Measor, Henry Paul (1841-42)
One experiences a great deal of annoyance on a visit to the pyramids, from the crowds of naked Arabs, who continue to gain a trifle by conducting travellers to the top and interior of the buildings.

Fisk, George (1842)
If it were one's disposition to mention annoyances, a long catalogue might soon be formed, of those which prevail in Egypt, and especially in Cairo, it's great capital.

Warburton, Eliot (1843)
We found, on awakening the day after leaving Assouan, that we had passed Edfou in the night-time, and (shall I confess it?) were rather glad than otherwise. By this time we had been so be-templed and be-ruined, that we look on a city of the Pharaohs with as much indifference as on a club-house in Pall Mall.

Wilson, Thomas (1846)
Our evening levee of Arabs at the tent door is very amusing, and might occupy an artist. Poor fellows! Nothing can be more unassuming and tractable than their behaviour.

Flaubert, Gustave (1849-50)
Reflection: the Egyptian temples bore me profoundly. Are they going to become like the churches of Brittany, the waterfalls in the Pyrinees? Oh necessity! To do what you are supposed to do; to be always according to circumstances (and despite the aversion of the moment) what a young man, or tourist, or an artist, or a son, or a citizen, etc. is supposed to be!

Taylor, Bayard ((1851-52)
[...] I have taken it for granted that the reader will feel more interested --as I was-- in the live Arab, than the dead Pharaoh.

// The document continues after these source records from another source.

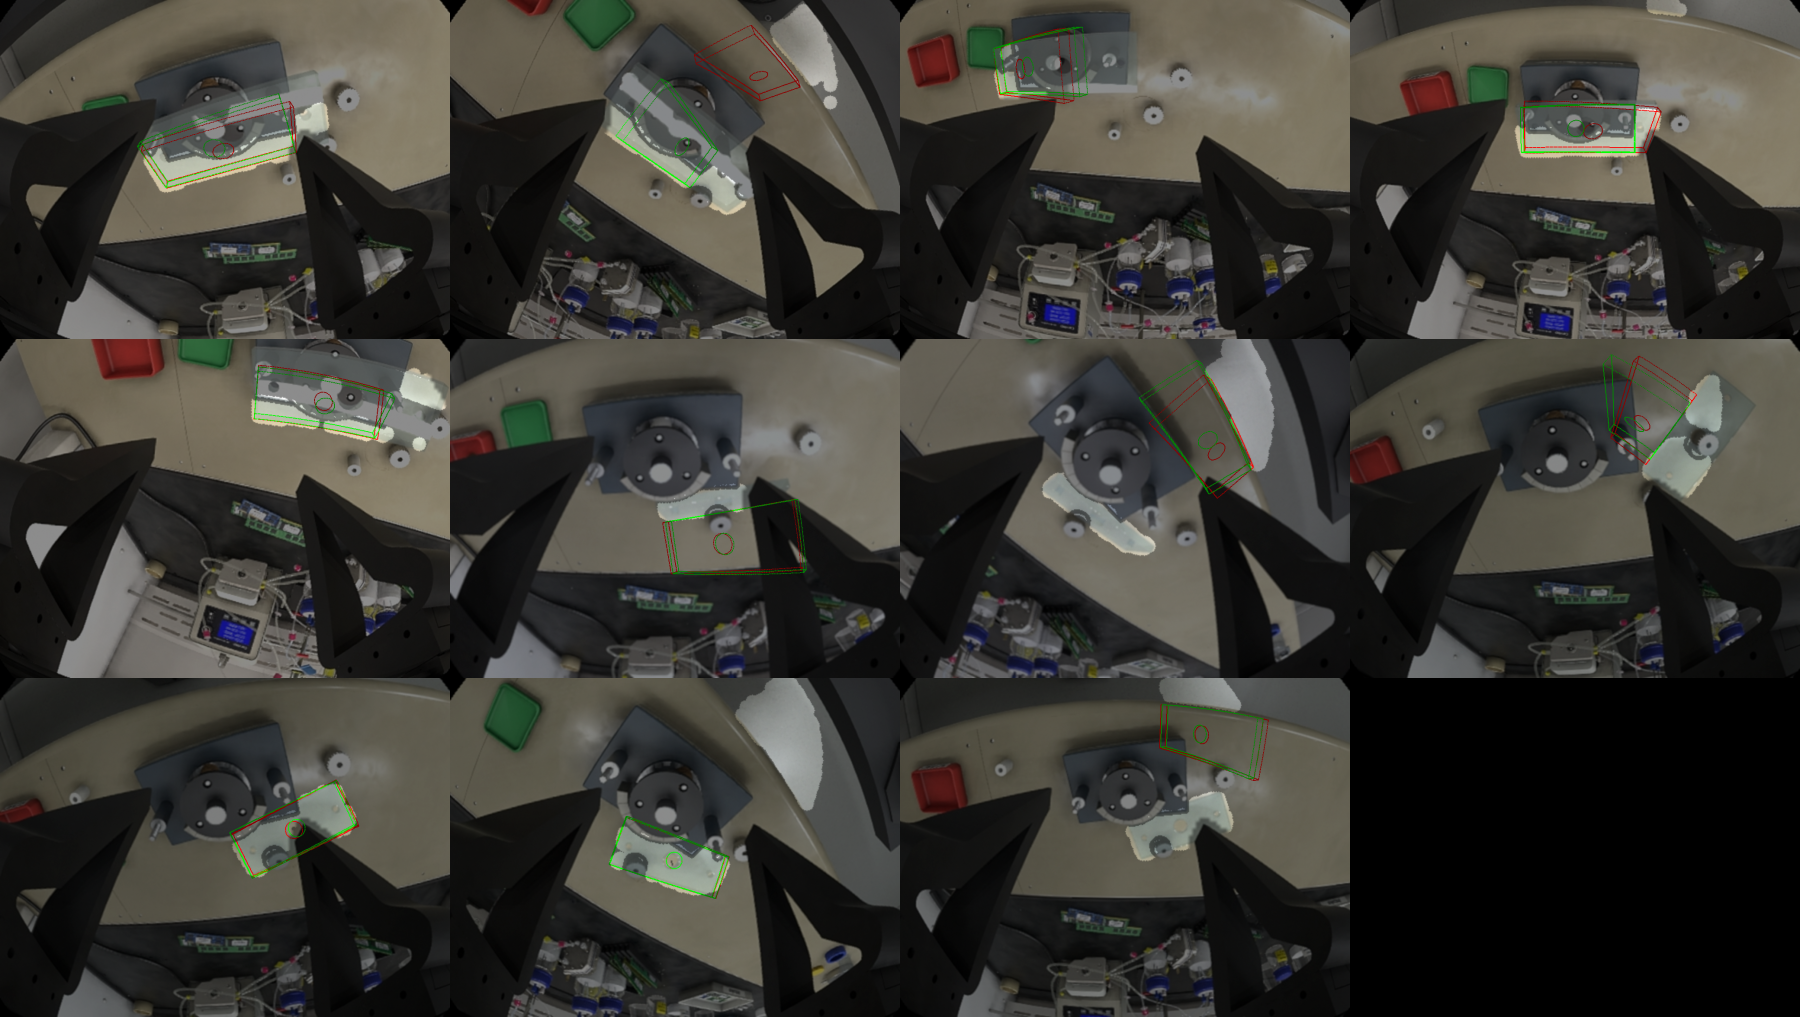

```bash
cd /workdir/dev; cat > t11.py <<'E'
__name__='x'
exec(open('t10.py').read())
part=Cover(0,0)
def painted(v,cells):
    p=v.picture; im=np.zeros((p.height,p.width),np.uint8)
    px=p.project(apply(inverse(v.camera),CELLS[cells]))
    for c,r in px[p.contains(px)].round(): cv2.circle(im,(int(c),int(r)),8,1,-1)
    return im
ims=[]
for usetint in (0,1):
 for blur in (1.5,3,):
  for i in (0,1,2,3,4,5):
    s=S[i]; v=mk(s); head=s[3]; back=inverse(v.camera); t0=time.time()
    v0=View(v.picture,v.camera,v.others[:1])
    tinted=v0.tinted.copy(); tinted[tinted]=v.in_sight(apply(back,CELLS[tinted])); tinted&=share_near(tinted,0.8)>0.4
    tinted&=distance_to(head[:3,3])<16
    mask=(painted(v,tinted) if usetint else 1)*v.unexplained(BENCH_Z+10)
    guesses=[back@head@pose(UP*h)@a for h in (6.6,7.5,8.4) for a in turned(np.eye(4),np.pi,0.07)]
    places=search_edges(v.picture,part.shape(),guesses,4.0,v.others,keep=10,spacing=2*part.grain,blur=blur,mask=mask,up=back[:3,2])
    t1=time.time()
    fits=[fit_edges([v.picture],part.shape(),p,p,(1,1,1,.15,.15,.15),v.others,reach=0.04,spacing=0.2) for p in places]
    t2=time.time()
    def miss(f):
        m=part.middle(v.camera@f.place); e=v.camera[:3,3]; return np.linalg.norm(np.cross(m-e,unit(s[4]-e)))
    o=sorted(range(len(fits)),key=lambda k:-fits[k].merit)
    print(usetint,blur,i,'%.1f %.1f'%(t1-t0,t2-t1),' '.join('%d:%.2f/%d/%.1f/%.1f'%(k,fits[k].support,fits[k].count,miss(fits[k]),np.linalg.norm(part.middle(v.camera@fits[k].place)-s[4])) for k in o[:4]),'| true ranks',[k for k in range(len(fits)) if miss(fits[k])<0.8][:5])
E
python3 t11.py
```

Kennard, Adam Steinmetz (1854?)
Shopping in Cairo and shopping in London are similar operations in the abstract notion only, viz., that of going out to purchase many different things at many different shops.

Anonymous (1854-55)
In vain does the traveler start from England well armed with quassia,papier tue-mouche, and a variety of professedly infallible means of destroying flies; they are worse than useless in a Nile boat.

Isham, Warren (1856?)
One of the torments of travel in Egypt --worse than the lice-- is encountered in the currency. In other countries, when you have succeeded in getting your funds reduced to the currency of the country, your financial miseries are at end... But not so in Egypt.

Bausman, Benjamin (1857)
Deducting its annoyances, Cairo is a very interesting city of a few weeks' study.